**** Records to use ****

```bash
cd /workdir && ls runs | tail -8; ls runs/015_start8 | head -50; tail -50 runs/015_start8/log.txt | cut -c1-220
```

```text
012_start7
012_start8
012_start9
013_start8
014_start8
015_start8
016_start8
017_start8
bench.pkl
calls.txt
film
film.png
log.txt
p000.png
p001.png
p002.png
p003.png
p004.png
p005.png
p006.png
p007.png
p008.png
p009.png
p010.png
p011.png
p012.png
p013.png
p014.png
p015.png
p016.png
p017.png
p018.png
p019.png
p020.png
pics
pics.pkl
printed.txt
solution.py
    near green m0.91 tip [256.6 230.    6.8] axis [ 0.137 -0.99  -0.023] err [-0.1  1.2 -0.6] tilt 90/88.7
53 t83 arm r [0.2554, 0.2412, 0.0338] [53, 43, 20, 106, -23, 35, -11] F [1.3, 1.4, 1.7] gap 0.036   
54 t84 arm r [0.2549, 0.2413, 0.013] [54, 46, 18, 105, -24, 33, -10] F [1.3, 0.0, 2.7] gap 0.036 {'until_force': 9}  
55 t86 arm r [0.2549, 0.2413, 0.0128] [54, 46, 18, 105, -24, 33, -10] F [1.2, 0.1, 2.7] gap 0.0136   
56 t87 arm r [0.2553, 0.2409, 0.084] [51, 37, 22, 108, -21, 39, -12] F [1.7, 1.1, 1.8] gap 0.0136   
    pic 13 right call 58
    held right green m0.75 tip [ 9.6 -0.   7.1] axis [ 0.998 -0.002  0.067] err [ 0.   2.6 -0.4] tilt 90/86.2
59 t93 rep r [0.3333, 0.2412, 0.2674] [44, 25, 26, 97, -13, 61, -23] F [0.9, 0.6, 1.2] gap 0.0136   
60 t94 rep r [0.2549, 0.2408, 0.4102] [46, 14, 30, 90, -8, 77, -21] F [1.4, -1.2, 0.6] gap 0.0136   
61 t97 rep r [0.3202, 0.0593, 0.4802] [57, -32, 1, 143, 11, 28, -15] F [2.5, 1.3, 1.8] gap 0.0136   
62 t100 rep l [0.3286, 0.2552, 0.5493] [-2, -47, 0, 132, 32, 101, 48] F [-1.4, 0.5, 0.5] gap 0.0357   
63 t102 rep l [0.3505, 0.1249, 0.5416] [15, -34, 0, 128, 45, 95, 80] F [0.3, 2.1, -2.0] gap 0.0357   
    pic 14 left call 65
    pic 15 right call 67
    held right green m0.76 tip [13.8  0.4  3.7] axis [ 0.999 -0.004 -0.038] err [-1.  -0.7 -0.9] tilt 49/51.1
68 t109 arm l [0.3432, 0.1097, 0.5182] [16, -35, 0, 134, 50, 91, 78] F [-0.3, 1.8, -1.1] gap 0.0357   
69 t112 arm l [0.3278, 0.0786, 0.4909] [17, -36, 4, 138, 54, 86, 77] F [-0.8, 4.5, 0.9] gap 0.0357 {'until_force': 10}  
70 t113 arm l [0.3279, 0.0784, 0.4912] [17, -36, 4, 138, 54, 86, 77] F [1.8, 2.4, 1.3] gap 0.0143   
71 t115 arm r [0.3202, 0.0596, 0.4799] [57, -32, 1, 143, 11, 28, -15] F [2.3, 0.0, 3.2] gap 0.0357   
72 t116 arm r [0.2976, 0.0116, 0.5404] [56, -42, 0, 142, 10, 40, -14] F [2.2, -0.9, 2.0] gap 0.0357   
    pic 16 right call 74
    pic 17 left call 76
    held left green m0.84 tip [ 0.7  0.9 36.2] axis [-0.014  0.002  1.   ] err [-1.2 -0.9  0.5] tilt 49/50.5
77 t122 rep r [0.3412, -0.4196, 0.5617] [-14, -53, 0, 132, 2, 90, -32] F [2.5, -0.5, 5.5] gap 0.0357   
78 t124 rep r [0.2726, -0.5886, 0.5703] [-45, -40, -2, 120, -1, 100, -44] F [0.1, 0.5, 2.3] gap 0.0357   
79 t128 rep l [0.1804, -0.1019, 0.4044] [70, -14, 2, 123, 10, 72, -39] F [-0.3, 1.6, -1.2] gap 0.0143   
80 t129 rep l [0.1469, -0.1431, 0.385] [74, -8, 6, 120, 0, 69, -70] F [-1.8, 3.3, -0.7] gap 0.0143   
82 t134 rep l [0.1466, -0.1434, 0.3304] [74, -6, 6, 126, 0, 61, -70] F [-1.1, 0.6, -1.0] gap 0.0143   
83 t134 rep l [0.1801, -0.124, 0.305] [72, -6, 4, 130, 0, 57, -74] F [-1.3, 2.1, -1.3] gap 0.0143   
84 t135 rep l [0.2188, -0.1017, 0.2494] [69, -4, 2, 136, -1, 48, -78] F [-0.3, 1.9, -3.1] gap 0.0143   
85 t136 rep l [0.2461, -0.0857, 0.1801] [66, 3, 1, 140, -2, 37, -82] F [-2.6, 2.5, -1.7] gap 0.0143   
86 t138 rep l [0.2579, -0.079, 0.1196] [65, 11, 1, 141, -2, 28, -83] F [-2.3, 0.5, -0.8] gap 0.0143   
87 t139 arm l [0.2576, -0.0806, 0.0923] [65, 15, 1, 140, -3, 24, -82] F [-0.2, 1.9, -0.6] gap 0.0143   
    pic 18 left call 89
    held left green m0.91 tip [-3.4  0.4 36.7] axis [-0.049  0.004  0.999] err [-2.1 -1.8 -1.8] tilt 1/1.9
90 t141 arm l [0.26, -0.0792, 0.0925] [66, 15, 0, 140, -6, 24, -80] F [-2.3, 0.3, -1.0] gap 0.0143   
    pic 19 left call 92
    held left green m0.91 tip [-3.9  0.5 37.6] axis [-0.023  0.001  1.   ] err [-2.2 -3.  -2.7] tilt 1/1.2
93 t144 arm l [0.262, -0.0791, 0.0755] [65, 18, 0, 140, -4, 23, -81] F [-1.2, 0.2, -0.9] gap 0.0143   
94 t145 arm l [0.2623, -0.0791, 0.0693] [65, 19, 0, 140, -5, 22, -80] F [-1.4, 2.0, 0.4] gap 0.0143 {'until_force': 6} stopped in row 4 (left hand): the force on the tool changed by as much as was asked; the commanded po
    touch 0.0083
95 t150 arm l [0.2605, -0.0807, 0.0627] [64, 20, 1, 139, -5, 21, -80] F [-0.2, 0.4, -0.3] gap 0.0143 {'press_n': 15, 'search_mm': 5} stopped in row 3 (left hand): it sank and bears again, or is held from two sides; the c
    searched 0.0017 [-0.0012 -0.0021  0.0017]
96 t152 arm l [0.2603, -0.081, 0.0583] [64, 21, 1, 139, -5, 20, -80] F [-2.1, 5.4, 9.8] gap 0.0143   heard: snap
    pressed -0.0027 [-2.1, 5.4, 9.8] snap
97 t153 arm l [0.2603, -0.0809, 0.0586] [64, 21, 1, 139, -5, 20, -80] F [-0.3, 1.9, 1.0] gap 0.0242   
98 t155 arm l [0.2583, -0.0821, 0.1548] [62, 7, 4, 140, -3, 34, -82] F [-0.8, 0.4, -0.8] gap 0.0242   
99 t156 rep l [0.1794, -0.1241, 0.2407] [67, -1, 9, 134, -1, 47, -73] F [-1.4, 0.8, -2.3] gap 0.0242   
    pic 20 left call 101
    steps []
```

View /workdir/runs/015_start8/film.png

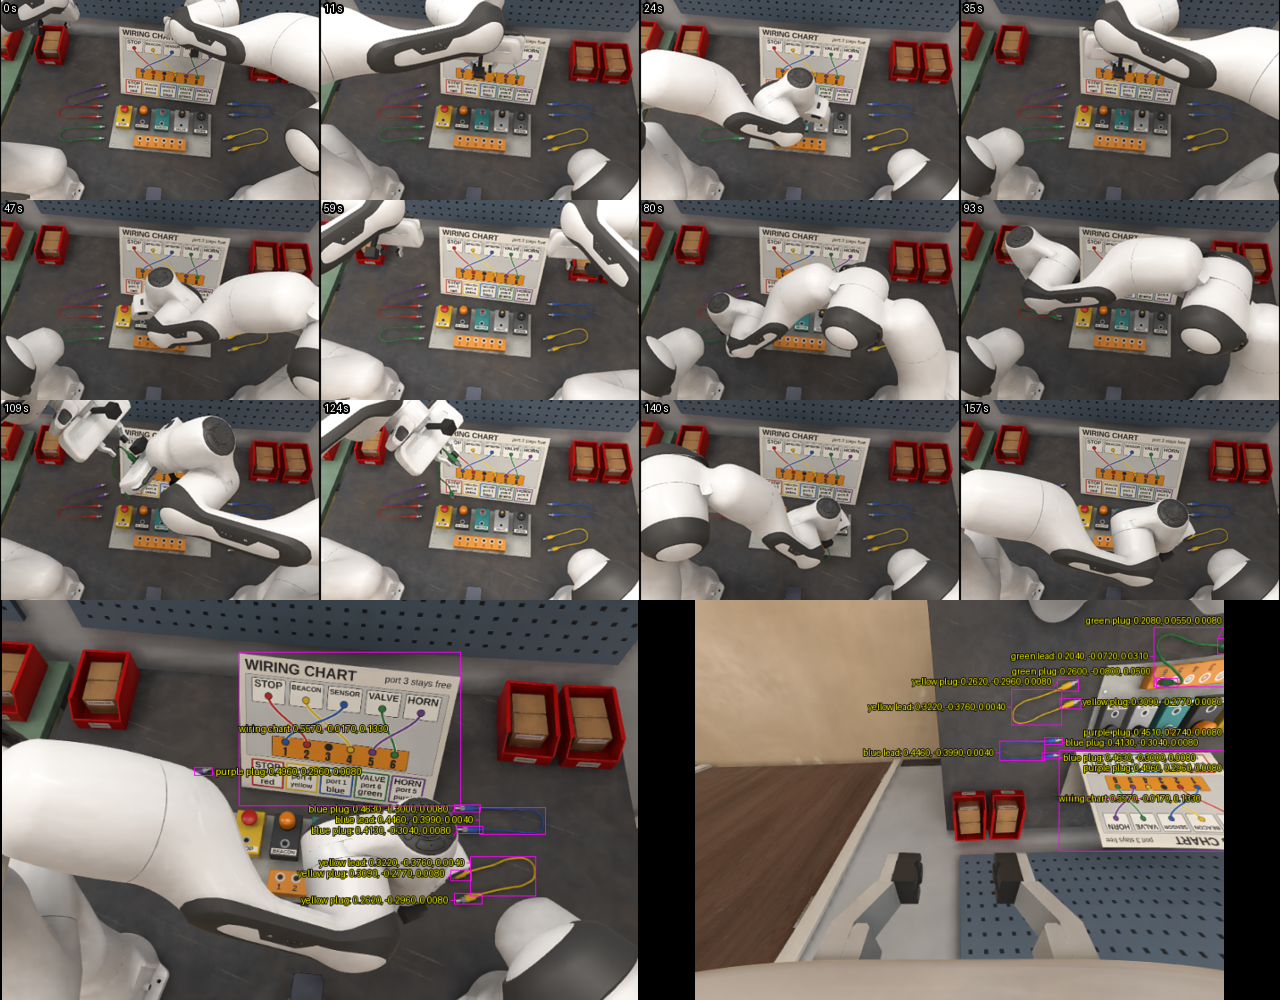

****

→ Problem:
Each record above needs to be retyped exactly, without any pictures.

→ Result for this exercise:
```bash
cd /workdir && ls runs | tail -8; ls runs/015_start8 | head -50; tail -50 runs/015_start8/log.txt | cut -c1-220
```

```text
012_start7
012_start8
012_start9
013_start8
014_start8
015_start8
016_start8
017_start8
bench.pkl
calls.txt
film
film.png
log.txt
p000.png
p001.png
p002.png
p003.png
p004.png
p005.png
p006.png
p007.png
p008.png
p009.png
p010.png
p011.png
p012.png
p013.png
p014.png
p015.png
p016.png
p017.png
p018.png
p019.png
p020.png
pics
pics.pkl
printed.txt
solution.py
    near green m0.91 tip [256.6 230.    6.8] axis [ 0.137 -0.99  -0.023] err [-0.1  1.2 -0.6] tilt 90/88.7
53 t83 arm r [0.2554, 0.2412, 0.0338] [53, 43, 20, 106, -23, 35, -11] F [1.3, 1.4, 1.7] gap 0.036   
54 t84 arm r [0.2549, 0.2413, 0.013] [54, 46, 18, 105, -24, 33, -10] F [1.3, 0.0, 2.7] gap 0.036 {'until_force': 9}  
55 t86 arm r [0.2549, 0.2413, 0.0128] [54, 46, 18, 105, -24, 33, -10] F [1.2, 0.1, 2.7] gap 0.0136   
56 t87 arm r [0.2553, 0.2409, 0.084] [51, 37, 22, 108, -21, 39, -12] F [1.7, 1.1, 1.8] gap 0.0136   
    pic 13 right call 58
    held right green m0.75 tip [ 9.6 -0.   7.1] axis [ 0.998 -0.002  0.067] err [ 0.   2.6 -0.4] tilt 90/86.2
59 t93 rep r [0.3333, 0.2412, 0.2674] [44, 25, 26, 97, -13, 61, -23] F [0.9, 0.6, 1.2] gap 0.0136   
60 t94 rep r [0.2549, 0.2408, 0.4102] [46, 14, 30, 90, -8, 77, -21] F [1.4, -1.2, 0.6] gap 0.0136   
61 t97 rep r [0.3202, 0.0593, 0.4802] [57, -32, 1, 143, 11, 28, -15] F [2.5, 1.3, 1.8] gap 0.0136   
62 t100 rep l [0.3286, 0.2552, 0.5493] [-2, -47, 0, 132, 32, 101, 48] F [-1.4, 0.5, 0.5] gap 0.0357   
63 t102 rep l [0.3505, 0.1249, 0.5416] [15, -34, 0, 128, 45, 95, 80] F [0.3, 2.1, -2.0] gap 0.0357   
    pic 14 left call 65
    pic 15 right call 67
    held right green m0.76 tip [13.8  0.4  3.7] axis [ 0.999 -0.004 -0.038] err [-1.  -0.7 -0.9] tilt 49/51.1
68 t109 arm l [0.3432, 0.1097, 0.5182] [16, -35, 0, 134, 50, 91, 78] F [-0.3, 1.8, -1.1] gap 0.0357   
69 t112 arm l [0.3278, 0.0786, 0.4909] [17, -36, 4, 138, 54, 86, 77] F [-0.8, 4.5, 0.9] gap 0.0357 {'until_force': 10}  
70 t113 arm l [0.3279, 0.0784, 0.4912] [17, -36, 4, 138, 54, 86, 77] F [1.8, 2.4, 1.3] gap 0.0143   
71 t115 arm r [0.3202, 0.0596, 0.4799] [57, -32, 1, 143, 11, 28, -15] F [2.3, 0.0, 3.2] gap 0.0357   
72 t116 arm r [0.2976, 0.0116, 0.5404] [56, -42, 0, 142, 10, 40, -14] F [2.2, -0.9, 2.0] gap 0.0357   
    pic 16 right call 74
    pic 17 left call 76
    held left green m0.84 tip [ 0.7  0.9 36.2] axis [-0.014  0.002  1.   ] err [-1.2 -0.9  0.5] tilt 49/50.5
77 t122 rep r [0.3412, -0.4196, 0.5617] [-14, -53, 0, 132, 2, 90, -32] F [2.5, -0.5, 5.5] gap 0.0357   
78 t124 rep r [0.2726, -0.5886, 0.5703] [-45, -40, -2, 120, -1, 100, -44] F [0.1, 0.5, 2.3] gap 0.0357   
79 t128 rep l [0.1804, -0.1019, 0.4044] [70, -14, 2, 123, 10, 72, -39] F [-0.3, 1.6, -1.2] gap 0.0143   
80 t129 rep l [0.1469, -0.1431, 0.385] [74, -8, 6, 120, 0, 69, -70] F [-1.8, 3.3, -0.7] gap 0.0143   
82 t134 rep l [0.1466, -0.1434, 0.3304] [74, -6, 6, 126, 0, 61, -70] F [-1.1, 0.6, -1.0] gap 0.0143   
83 t134 rep l [0.1801, -0.124, 0.305] [72, -6, 4, 130, 0, 57, -74] F [-1.3, 2.1, -1.3] gap 0.0143   
84 t135 rep l [0.2188, -0.1017, 0.2494] [69, -4, 2, 136, -1, 48, -78] F [-0.3, 1.9, -3.1] gap 0.0143   
85 t136 rep l [0.2461, -0.0857, 0.1801] [66, 3, 1, 140, -2, 37, -82] F [-2.6, 2.5, -1.7] gap 0.0143   
86 t138 rep l [0.2579, -0.079, 0.1196] [65, 11, 1, 141, -2, 28, -83] F [-2.3, 0.5, -0.8] gap 0.0143   
87 t139 arm l [0.2576, -0.0806, 0.0923] [65, 15, 1, 140, -3, 24, -82] F [-0.2, 1.9, -0.6] gap 0.0143   
    pic 18 left call 89
    held left green m0.91 tip [-3.4  0.4 36.7] axis [-0.049  0.004  0.999] err [-2.1 -1.8 -1.8] tilt 1/1.9
90 t141 arm l [0.26, -0.0792, 0.0925] [66, 15, 0, 140, -6, 24, -80] F [-2.3, 0.3, -1.0] gap 0.0143   
    pic 19 left call 92
    held left green m0.91 tip [-3.9  0.5 37.6] axis [-0.023  0.001  1.   ] err [-2.2 -3.  -2.7] tilt 1/1.2
93 t144 arm l [0.262, -0.0791, 0.0755] [65, 18, 0, 140, -4, 23, -81] F [-1.2, 0.2, -0.9] gap 0.0143   
94 t145 arm l [0.2623, -0.0791, 0.0693] [65, 19, 0, 140, -5, 22, -80] F [-1.4, 2.0, 0.4] gap 0.0143 {'until_force': 6} stopped in row 4 (left hand): the force on the tool changed by as much as was asked; the commanded po
    touch 0.0083
95 t150 arm l [0.2605, -0.0807, 0.0627] [64, 20, 1, 139, -5, 21, -80] F [-0.2, 0.4, -0.3] gap 0.0143 {'press_n': 15, 'search_mm': 5} stopped in row 3 (left hand): it sank and bears again, or is held from two sides; the c
    searched 0.0017 [-0.0012 -0.0021  0.0017]
96 t152 arm l [0.2603, -0.081, 0.0583] [64, 21, 1, 139, -5, 20, -80] F [-2.1, 5.4, 9.8] gap 0.0143   heard: snap
    pressed -0.0027 [-2.1, 5.4, 9.8] snap
97 t153 arm l [0.2603, -0.0809, 0.0586] [64, 21, 1, 139, -5, 20, -80] F [-0.3, 1.9, 1.0] gap 0.0242   
98 t155 arm l [0.2583, -0.0821, 0.1548] [62, 7, 4, 140, -3, 34, -82] F [-0.8, 0.4, -0.8] gap 0.0242   
99 t156 rep l [0.1794, -0.1241, 0.2407] [67, -1, 9, 134, -1, 47, -73] F [-1.4, 0.8, -2.3] gap 0.0242   
    pic 20 left call 101
    steps []
```

View /workdir/runs/015_start8/film.png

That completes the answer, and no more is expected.